The only weak spot in this good german woman's conduct was the way she spoiled her boy, who was not honest and who was very hard to manage.
The father of this family was a decent, quiet, heavy, and uninterfering german man. He tried to cure the boy of bis bad ways, and make him honest, but the mother could not make herself let the father manage, and so the boy was brought up very badly.
Mrs. Haydon's girls were now only just beginning as young ladies, and so to get her niece, Lena, married, was just then the most important thing that Mrs. Haydon had to do.
Mrs. Haydon had four years before gone to Germany to see her parents, and had taken the girls with her. This visit had been for Mrs. Haydon most successful, though her children had not liked it very well.
Mrs. Haydon was a good and generous woman, and she patronized her parents grandly, and all the cousins who came from all about to see her. Mrs. Haydon's people were of the middling class of farmers. They were not peasants, and they lived in a town of some pretension, but it all seemed very poor and smelly to Mrs. Haydon's american born daughters.
Mrs. Haydon liked it all. It was familiar, and then here she was so wealthy and important. She listened and decided, and advised all of her relations how to do things better. She arranged their present and their future for them, and showed them how in the past they had been wrong in all their methods.
Mrs. Haydon's only trouble was with her two daughters, whom she could not make behave well to her parents. The two girls were very nasty to all their numerous relations. Their mother could hardly make them kiss their grandparents, and every day the girls would get a scolding. But then Mrs. Haydon was so very busy that she did not have time to really manage her stubborn daughters.

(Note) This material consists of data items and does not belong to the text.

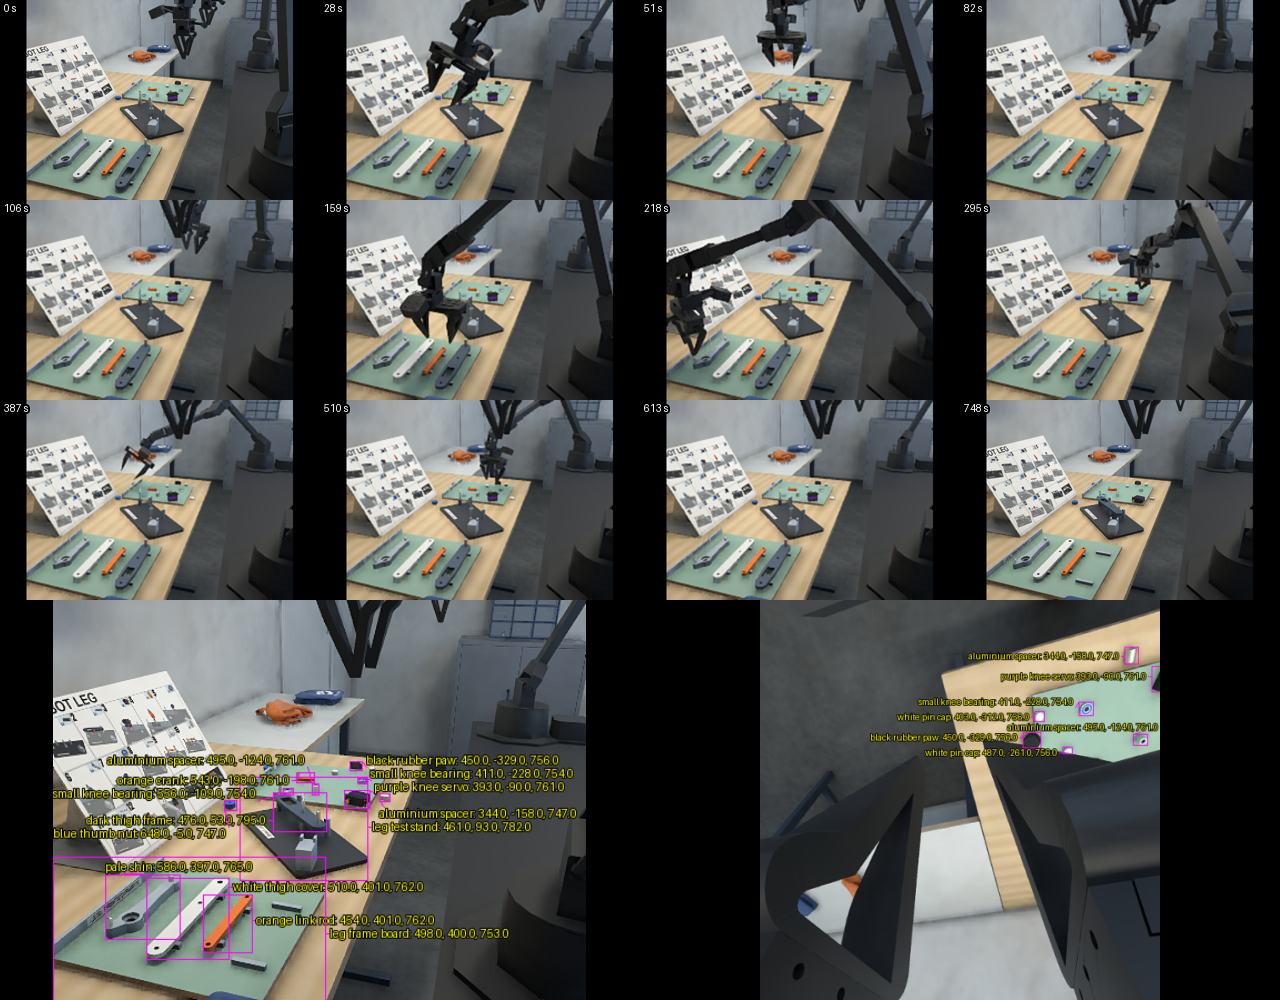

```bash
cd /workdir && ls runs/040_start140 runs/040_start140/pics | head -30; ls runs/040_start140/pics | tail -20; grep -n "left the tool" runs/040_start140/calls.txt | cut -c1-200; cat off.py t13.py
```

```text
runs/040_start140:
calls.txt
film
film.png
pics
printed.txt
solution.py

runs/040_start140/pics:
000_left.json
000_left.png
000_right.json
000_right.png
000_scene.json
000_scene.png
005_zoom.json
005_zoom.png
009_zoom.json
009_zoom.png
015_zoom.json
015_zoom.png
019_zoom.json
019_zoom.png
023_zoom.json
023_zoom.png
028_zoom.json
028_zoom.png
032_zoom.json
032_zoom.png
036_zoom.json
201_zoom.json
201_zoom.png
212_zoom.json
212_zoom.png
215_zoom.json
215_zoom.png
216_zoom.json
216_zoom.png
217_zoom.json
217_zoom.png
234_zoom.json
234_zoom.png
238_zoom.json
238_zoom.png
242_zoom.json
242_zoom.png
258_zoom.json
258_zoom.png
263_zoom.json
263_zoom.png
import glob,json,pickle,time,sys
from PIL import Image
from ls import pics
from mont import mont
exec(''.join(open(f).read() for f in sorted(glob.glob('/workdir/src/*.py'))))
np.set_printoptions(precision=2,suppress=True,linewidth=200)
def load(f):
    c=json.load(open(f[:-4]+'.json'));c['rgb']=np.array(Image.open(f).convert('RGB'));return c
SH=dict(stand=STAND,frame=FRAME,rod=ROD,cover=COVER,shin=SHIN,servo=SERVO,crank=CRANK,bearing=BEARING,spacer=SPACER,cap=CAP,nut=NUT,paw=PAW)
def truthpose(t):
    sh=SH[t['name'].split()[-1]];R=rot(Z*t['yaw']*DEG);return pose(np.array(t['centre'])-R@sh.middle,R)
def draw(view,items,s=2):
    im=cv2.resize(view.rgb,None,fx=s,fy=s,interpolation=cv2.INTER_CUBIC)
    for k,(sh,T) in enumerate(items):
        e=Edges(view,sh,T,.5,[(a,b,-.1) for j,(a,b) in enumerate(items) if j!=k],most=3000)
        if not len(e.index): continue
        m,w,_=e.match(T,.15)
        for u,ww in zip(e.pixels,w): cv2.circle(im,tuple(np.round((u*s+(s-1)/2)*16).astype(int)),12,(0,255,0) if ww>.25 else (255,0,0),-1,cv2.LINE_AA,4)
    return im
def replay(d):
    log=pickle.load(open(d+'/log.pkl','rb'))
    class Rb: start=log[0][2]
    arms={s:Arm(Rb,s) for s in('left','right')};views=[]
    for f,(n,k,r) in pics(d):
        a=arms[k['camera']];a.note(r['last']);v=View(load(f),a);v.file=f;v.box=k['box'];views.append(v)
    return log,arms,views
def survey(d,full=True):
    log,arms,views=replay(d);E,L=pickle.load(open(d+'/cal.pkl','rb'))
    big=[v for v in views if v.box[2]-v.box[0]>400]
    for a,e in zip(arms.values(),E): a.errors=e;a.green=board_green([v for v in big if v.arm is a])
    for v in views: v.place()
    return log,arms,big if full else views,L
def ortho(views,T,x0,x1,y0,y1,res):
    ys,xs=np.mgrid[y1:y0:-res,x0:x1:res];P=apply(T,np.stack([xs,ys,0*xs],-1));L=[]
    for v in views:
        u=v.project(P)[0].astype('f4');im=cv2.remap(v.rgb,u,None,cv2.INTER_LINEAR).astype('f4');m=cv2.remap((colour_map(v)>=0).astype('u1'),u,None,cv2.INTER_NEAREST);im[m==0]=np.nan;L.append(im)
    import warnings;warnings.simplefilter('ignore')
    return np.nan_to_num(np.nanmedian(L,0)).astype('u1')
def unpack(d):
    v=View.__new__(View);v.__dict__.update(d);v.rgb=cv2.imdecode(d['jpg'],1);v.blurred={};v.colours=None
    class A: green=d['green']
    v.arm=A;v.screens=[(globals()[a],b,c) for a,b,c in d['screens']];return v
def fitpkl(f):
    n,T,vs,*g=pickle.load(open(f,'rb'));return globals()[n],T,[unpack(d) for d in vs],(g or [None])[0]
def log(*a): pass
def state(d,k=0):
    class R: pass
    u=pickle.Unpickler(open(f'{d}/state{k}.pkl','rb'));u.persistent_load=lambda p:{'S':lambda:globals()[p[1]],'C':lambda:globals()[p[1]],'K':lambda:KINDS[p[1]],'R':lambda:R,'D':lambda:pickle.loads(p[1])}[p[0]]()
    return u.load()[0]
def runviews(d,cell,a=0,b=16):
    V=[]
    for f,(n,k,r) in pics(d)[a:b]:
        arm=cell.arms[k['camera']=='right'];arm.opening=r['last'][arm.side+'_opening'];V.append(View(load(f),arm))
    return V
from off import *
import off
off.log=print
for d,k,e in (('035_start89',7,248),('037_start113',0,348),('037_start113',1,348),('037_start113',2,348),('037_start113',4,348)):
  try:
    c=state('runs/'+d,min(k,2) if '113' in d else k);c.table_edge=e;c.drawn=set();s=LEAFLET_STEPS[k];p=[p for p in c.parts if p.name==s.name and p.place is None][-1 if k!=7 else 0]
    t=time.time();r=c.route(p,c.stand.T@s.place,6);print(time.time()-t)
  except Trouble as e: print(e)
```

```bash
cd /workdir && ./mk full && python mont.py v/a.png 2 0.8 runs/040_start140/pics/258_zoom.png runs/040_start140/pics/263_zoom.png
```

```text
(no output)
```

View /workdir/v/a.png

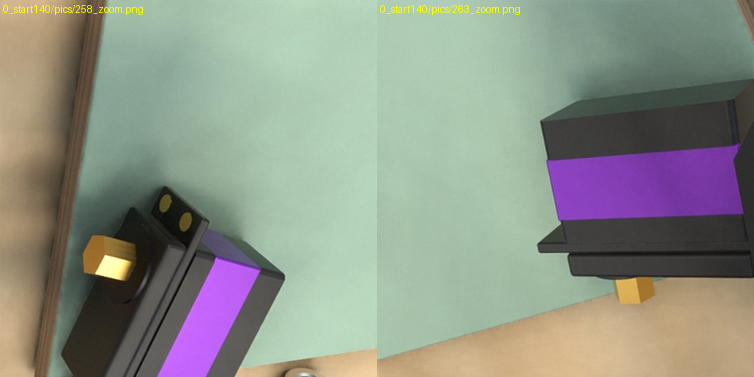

These hard working, earth-rough german cousins were to these american born children, ugly and dirty, and as far below them as were italian or negro workmen, and they could not see how their mother could ever bear to touch them, and then all the women dressed so funny, and were worked all rough and different.
The two girls stuck up their noses at them all, and always talked in English to each other about how they hated all these people and how they wished their mother would not do so. The girls could talk some German, but they never chose to use it.
It was her eldest brother's family that most interested Mrs. Haydon. Here there were eight children, and out of the eight, five of them were girls.